Zum 25.1.2009

Bolivien gibt sich eine neue Verfassung, in die auch das Konzept des „Buen vivir“ als suma qamaña Eingang findet (1. Teil, Titel I, Zweites Kapitel, Artikel 8).

Die Regierung von Evo Morales – mit Evo Morales ist zum ersten Mal in der Geschichte Boliviens ein Vertreter der indigenen Völker zum Präsidenten gewählt worden (Morales war vom 22. Januar 2006 bis zu seinem erzwungenen Rücktritt am 10. November 2019 Präsident Boliviens) – benennt 10 Punkte zur Rettung von »MUTTER ERDE« und »VIVIR BIEN«:

1. Schluss machen mit dem Kapitalismus
Wollen wir die Mutter Erde, das Leben und die Menschheit bewahren sind wir in der Pflicht mit dem Kapitalismus Schluss zu machen. Mit dem Kapitalismus als ein System ohne Menschlichkeit, seiner unbegrenzten industriellen Entwicklung, Egoismus, Individualismus, dem ewigen Hunger nach Gewinn, Verschwendung und extremen Luxus. Es muss uns gelingen, dass der Norden die ökologischen Schulden bezahlt und der Süden nicht zum ewigen Schuldenzahler wird.

2. Kein Krieg mehr
Weil die Sieger von Krieg die Imperien, Waffenhändler und der Tod sind, nicht die Nationen oder Völker, sondern die multinationalen Unternehmen. Die Abrüstung muss endlich beginnen. Das Geld, das einige Länder für Kriege ausgeben, sollten zur Schadensbehebung an der Mutter Erde benutzt werden.

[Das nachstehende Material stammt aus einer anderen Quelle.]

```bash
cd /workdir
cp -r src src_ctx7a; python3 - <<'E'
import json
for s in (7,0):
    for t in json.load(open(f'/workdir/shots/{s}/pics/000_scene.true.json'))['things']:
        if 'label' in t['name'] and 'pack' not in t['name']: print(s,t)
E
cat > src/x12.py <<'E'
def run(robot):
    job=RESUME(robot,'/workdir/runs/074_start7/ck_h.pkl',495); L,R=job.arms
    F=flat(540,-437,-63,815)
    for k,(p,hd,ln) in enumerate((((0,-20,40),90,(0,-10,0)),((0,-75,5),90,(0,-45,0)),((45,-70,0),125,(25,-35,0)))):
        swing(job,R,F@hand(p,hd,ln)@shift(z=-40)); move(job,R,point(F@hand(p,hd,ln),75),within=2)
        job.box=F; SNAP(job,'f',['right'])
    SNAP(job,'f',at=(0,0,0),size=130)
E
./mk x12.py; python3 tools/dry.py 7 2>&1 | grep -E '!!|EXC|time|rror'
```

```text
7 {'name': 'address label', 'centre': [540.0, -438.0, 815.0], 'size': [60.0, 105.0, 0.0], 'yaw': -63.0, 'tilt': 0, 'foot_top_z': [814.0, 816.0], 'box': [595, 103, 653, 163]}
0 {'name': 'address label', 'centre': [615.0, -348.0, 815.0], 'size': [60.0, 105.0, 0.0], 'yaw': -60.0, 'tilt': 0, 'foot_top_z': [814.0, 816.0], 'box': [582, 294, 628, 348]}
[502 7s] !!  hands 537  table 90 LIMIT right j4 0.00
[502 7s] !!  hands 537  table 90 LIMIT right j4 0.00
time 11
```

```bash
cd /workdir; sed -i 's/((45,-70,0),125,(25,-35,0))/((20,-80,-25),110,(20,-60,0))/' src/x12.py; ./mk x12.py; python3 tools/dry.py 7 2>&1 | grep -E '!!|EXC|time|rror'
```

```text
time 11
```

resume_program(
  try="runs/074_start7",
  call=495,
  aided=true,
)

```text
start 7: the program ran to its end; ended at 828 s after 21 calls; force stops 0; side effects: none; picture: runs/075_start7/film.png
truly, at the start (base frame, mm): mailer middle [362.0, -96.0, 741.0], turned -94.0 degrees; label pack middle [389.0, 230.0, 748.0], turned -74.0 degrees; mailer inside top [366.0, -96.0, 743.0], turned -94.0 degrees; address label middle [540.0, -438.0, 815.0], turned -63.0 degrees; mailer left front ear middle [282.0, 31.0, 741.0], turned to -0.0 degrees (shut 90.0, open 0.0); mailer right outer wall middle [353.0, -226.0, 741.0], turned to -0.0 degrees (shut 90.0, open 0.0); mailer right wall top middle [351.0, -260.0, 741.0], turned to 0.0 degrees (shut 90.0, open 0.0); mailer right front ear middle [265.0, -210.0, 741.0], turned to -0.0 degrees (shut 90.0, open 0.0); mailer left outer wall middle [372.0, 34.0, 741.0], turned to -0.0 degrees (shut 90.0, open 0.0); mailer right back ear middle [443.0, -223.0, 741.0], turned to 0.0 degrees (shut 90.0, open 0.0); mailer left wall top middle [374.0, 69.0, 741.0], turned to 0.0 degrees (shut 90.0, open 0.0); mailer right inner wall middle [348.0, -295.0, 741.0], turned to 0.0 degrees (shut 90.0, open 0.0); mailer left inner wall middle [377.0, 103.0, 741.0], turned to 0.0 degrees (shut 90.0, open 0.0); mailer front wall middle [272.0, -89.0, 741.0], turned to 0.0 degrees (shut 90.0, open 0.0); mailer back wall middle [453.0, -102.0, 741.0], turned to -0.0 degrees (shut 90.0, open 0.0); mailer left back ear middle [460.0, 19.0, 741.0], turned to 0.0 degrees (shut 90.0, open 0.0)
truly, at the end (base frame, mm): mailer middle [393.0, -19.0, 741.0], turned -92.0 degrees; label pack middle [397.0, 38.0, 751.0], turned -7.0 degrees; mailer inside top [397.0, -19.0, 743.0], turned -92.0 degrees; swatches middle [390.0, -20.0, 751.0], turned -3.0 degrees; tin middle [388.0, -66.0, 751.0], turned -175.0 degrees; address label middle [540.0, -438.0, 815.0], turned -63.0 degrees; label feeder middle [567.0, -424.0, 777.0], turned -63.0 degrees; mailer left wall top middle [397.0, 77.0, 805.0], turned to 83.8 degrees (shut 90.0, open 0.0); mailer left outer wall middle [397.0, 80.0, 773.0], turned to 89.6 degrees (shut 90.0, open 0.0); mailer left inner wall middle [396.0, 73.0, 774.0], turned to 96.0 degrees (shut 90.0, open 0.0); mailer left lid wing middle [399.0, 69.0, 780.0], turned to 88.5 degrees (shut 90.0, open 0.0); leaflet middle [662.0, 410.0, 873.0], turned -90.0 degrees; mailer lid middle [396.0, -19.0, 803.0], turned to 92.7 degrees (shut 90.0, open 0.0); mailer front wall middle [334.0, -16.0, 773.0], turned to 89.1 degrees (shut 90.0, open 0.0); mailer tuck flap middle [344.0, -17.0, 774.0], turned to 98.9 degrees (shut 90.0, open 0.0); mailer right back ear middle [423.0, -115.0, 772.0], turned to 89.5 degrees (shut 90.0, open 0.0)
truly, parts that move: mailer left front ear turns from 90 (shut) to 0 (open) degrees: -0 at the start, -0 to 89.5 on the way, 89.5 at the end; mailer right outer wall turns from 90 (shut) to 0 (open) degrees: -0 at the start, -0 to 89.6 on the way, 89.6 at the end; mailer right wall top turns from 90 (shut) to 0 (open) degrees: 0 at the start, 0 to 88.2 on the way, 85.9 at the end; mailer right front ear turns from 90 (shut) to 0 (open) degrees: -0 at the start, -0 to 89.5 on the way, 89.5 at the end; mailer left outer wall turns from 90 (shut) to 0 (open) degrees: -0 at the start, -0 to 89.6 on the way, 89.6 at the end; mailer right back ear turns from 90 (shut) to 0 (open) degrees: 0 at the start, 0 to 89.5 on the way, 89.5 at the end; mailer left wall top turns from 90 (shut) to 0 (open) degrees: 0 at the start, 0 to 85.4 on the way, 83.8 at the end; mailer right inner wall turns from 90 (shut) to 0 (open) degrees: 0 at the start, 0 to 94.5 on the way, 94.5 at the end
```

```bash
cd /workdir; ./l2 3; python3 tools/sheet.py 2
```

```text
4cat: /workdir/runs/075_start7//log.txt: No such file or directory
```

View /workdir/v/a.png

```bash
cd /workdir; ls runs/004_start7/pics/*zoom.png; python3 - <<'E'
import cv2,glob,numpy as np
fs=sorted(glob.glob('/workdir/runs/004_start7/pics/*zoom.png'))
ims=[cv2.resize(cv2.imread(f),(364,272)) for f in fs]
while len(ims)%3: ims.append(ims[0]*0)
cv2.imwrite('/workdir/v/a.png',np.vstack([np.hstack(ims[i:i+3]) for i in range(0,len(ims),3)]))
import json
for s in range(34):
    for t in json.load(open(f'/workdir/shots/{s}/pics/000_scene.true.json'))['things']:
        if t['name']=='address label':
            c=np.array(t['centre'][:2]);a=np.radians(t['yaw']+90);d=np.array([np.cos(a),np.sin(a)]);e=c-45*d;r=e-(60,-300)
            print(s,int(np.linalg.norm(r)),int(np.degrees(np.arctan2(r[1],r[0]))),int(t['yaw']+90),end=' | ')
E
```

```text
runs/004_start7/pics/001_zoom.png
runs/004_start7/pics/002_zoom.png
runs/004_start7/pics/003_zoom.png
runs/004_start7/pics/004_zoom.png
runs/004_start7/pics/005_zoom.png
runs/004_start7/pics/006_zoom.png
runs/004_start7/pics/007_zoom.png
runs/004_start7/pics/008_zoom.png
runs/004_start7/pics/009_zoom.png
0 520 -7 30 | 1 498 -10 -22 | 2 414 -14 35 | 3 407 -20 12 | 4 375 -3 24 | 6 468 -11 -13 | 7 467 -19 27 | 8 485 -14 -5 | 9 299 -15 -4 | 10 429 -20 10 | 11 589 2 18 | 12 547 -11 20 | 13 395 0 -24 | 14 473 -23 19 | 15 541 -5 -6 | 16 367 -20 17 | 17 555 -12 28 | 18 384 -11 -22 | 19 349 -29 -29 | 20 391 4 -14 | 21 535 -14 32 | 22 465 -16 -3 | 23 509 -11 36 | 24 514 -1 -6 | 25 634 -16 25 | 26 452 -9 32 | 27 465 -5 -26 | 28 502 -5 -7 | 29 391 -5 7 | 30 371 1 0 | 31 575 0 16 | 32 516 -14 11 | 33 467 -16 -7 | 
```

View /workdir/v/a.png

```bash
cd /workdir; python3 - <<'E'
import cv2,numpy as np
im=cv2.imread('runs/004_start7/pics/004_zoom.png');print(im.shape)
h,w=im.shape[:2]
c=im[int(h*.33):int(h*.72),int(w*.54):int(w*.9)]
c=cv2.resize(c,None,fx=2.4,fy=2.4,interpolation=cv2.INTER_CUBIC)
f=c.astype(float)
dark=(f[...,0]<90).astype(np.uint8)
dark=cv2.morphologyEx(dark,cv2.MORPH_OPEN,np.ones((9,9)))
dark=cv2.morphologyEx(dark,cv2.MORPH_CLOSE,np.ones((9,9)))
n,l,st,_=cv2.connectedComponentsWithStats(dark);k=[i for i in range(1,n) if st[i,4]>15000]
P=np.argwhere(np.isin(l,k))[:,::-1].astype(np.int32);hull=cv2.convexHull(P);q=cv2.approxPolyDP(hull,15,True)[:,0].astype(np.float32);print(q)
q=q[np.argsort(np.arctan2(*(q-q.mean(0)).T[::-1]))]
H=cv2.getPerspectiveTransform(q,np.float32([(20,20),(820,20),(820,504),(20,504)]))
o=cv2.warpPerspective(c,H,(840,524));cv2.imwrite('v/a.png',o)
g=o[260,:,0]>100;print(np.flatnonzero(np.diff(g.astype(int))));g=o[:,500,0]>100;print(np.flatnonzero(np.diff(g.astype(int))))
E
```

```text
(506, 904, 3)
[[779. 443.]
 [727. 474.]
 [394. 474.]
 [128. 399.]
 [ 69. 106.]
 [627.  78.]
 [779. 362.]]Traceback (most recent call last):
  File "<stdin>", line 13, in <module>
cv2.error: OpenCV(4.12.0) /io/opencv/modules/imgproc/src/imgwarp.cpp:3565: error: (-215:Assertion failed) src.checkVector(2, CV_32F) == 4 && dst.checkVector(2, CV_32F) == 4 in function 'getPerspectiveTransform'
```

3. Für eine Welt ohne Imperialismus und Kolonialismus
Es gilt eine Kultur des Dialoges und friedlichen Zusammenlebens zu fördern, in denen bi- und multilateralen Beziehungen nicht von Abhängigkeit und Unterordnung geprägt sind, kein Interventionismus, keine Arroganz und kein Autoritarismus einiger weniger Länder über andere, sondern Orientierung am Prinzip der Komplementarität.

4. Wasser als Grundrecht für alle Lebensformen
Wasser als Menschenrecht, weil Wasser Leben bedeutet für alle Lebensformen. Wasser darf nicht privatisiert werden.

5. Saubere und umweltfreundliche Energiequellen
Gewinnung sauberer und naturfreundlicher Energie und Schluss mit der Energieverschwendung. In 100 Jahren gehen die fossilen Brennstoffe zu Ende, die in Millionen von Jahren entstanden sind.

6. Respekt gegenüber der Mutter Erde
Als Geberin allen Lebens auf dem Planeten ist der Respekt der Rechte der Mutter Erde grundlegend.

7. Die Grundversorgung ist ein Menschenrecht
Grundversorgung wie Zugang zu Wasser, Strom, Bildung, Gesundheit, Kommunikation und Transport dürfen kein Privatgeschäft sein, sondern sind eine öffentliche Dienstleistung. Festgelegt ist das im Artikel 20 der neuen Verfassung des plurinationalen Staates Bolivien.

8. Nur das Notwendige und lokale Produkte konsumieren
Schluss mit Konsumismus, Verschwendung und Luxus. Es darf nicht sein, dass einige nicht wissen was sie mit so viel Geld machen sollen, während gleichzeitig viele Millionen Menschen an Hunger sterben. Es ist darum wichtig, dass wir auf lokaler Ebene produzieren und diese Produkte konsumieren.

9. Achtung der Vielfalt von Wirtschaft und Kultur
Die Vielfalt von Kultur und Wirtschaft muss gefördert werden. Die Integration aller Menschen bei gleichzeitigem Respekt vor der Verschiedenartigkeit ist das Ziel des plurinationalen Staates von Bolivien Das plurale Wirtschaftsmodell anerkennt verschiedene Formen: staatliche, private, kommunitäre, genossenschaftliche und gemischte Wirtschaft. So steht das im Artikel 306 der Verfassung des plurinationalen Staates Bolivien.

10. »Vivir Bien« in Harmonie mit der Mutter Erde
„Gut Leben“ heißt also nicht etwa besser leben auf Kosten der Anderen, sondern meint den Aufbau eines Lebens, das an der Gemeinschaft orientiert ist und in Harmonie mit der Natur.

 

Am 20. Oktober 2008 trat in Ecuador eine neue Verfassung in Kraft, die sich auf die in der indigenen Kultur begründeten Leitbilder Pachamama („Mutter Erde“) und Sumak kawsay („gutes Leben“, spanisch „buen vivir“) beruft.